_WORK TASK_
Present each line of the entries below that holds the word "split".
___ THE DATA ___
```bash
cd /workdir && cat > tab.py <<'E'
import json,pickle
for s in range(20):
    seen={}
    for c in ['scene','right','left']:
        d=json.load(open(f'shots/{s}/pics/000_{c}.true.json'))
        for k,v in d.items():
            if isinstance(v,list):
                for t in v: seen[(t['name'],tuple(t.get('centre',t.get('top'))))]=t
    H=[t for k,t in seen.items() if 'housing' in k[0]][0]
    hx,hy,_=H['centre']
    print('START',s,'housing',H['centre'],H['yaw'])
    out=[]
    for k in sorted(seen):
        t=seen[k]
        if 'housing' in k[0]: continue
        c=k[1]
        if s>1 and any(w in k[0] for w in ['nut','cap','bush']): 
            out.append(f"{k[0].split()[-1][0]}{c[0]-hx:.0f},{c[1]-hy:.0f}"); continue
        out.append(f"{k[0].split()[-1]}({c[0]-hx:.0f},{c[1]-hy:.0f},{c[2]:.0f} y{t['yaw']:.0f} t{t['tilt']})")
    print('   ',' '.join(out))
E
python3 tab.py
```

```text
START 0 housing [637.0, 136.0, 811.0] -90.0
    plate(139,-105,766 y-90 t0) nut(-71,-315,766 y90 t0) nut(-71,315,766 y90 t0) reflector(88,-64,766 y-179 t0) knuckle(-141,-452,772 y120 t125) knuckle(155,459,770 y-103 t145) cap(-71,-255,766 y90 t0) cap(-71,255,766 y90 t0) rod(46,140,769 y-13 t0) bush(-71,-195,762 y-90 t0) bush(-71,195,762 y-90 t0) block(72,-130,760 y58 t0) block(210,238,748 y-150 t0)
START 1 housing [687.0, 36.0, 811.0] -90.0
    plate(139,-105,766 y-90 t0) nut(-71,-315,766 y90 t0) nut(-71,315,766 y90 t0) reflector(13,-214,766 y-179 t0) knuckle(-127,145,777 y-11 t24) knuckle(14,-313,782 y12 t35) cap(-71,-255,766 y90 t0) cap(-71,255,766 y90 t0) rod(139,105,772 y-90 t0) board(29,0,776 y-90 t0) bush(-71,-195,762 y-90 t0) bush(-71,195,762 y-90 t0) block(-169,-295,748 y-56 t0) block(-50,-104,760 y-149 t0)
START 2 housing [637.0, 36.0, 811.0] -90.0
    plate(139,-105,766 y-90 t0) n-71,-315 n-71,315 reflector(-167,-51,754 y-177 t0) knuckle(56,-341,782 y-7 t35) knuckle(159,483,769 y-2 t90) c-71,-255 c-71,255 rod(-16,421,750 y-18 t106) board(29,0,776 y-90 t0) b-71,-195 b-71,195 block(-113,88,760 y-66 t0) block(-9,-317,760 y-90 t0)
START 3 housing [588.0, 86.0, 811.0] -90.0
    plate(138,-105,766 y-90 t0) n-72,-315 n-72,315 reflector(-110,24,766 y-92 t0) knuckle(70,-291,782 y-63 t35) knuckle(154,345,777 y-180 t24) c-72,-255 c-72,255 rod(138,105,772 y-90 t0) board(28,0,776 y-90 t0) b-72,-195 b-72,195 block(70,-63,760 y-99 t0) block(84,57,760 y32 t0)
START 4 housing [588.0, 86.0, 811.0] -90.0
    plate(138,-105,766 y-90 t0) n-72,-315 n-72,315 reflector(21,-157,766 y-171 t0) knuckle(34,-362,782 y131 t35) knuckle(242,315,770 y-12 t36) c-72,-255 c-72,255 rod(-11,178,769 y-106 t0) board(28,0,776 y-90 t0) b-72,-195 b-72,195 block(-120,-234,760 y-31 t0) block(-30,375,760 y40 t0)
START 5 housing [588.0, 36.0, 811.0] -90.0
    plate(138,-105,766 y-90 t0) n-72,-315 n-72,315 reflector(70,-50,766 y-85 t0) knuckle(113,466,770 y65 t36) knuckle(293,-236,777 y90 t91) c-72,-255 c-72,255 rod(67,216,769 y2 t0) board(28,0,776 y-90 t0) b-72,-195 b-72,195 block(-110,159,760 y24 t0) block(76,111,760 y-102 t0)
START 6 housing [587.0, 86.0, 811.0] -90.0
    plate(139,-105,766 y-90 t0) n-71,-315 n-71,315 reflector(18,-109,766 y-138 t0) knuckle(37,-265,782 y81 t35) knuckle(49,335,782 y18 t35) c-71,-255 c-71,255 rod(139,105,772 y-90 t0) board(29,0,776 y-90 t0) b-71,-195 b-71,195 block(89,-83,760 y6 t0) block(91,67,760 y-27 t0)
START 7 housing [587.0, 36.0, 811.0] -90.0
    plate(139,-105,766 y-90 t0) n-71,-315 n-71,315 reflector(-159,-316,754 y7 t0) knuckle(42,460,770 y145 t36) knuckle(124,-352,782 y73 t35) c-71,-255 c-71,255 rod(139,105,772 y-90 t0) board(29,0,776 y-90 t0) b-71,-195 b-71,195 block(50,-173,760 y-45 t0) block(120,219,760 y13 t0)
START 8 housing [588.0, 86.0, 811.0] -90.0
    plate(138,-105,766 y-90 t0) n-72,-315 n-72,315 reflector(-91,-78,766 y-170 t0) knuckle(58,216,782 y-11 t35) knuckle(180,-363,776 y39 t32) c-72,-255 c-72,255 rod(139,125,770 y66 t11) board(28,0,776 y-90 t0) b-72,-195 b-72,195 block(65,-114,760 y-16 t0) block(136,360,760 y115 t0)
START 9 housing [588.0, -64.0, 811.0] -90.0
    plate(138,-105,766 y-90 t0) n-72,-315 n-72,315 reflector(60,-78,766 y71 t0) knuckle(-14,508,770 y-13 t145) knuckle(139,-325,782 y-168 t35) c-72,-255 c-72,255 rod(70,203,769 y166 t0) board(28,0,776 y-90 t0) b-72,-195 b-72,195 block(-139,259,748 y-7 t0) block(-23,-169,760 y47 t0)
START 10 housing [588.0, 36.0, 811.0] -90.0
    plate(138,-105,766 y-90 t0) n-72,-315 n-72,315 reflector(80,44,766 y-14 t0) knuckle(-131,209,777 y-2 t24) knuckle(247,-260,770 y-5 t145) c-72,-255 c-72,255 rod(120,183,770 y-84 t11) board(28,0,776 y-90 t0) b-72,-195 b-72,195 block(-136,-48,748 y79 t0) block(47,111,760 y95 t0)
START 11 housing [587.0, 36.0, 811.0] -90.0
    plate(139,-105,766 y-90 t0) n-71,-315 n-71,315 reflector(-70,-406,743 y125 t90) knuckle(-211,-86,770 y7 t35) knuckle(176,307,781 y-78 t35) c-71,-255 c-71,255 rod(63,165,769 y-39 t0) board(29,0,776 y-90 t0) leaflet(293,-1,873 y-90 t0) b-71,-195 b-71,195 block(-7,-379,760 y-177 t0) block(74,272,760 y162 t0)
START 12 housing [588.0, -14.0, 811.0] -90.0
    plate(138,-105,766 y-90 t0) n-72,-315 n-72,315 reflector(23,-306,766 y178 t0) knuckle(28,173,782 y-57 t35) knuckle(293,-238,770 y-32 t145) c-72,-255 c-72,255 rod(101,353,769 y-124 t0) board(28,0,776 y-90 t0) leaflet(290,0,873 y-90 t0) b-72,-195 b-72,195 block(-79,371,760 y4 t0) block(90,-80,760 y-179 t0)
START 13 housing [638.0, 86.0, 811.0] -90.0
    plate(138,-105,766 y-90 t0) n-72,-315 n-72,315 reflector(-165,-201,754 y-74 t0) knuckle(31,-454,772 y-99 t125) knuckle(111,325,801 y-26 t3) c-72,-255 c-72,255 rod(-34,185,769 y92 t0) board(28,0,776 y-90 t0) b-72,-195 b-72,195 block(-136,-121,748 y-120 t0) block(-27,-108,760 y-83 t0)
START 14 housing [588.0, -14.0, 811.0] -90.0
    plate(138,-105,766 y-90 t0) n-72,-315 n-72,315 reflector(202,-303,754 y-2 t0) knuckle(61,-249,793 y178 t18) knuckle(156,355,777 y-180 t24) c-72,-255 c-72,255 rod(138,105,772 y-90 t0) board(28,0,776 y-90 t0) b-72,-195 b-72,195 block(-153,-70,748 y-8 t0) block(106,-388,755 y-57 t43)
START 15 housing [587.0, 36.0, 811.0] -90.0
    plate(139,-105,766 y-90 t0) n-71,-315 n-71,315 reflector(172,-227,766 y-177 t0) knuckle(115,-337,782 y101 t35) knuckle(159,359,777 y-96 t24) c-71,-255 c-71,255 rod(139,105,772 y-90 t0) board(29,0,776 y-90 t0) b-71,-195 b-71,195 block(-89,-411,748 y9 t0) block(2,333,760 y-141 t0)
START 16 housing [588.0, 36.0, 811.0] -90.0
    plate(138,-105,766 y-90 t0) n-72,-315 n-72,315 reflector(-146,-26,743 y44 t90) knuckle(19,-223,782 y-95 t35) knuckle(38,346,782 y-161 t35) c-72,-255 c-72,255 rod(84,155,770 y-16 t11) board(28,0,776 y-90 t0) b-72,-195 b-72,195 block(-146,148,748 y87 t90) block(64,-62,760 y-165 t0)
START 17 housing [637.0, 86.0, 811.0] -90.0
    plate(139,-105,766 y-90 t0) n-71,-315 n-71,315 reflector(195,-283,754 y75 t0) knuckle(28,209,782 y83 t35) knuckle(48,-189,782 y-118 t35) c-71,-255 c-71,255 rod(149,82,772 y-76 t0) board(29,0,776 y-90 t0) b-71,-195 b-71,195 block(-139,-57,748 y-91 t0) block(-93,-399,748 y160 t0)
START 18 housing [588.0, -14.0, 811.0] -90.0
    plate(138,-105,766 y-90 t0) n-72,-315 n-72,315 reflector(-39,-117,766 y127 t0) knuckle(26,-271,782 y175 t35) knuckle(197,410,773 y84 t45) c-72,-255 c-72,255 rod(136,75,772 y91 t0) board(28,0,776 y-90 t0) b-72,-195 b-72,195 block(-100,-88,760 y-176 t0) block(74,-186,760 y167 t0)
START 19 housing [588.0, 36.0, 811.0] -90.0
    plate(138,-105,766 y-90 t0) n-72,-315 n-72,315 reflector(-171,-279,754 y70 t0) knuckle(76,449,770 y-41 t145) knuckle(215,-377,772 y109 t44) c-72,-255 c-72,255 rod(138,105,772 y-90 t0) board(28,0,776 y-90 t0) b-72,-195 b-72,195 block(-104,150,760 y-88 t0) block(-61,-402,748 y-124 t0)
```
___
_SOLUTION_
            out.append(f"{k[0].split()[-1][0]}{c[0]-hx:.0f},{c[1]-hy:.0f}"); continue
        out.append(f"{k[0].split()[-1]}({c[0]-hx:.0f},{c[1]-hy:.0f},{c[2]:.0f} y{t['yaw']:.0f} t{t['tilt']})")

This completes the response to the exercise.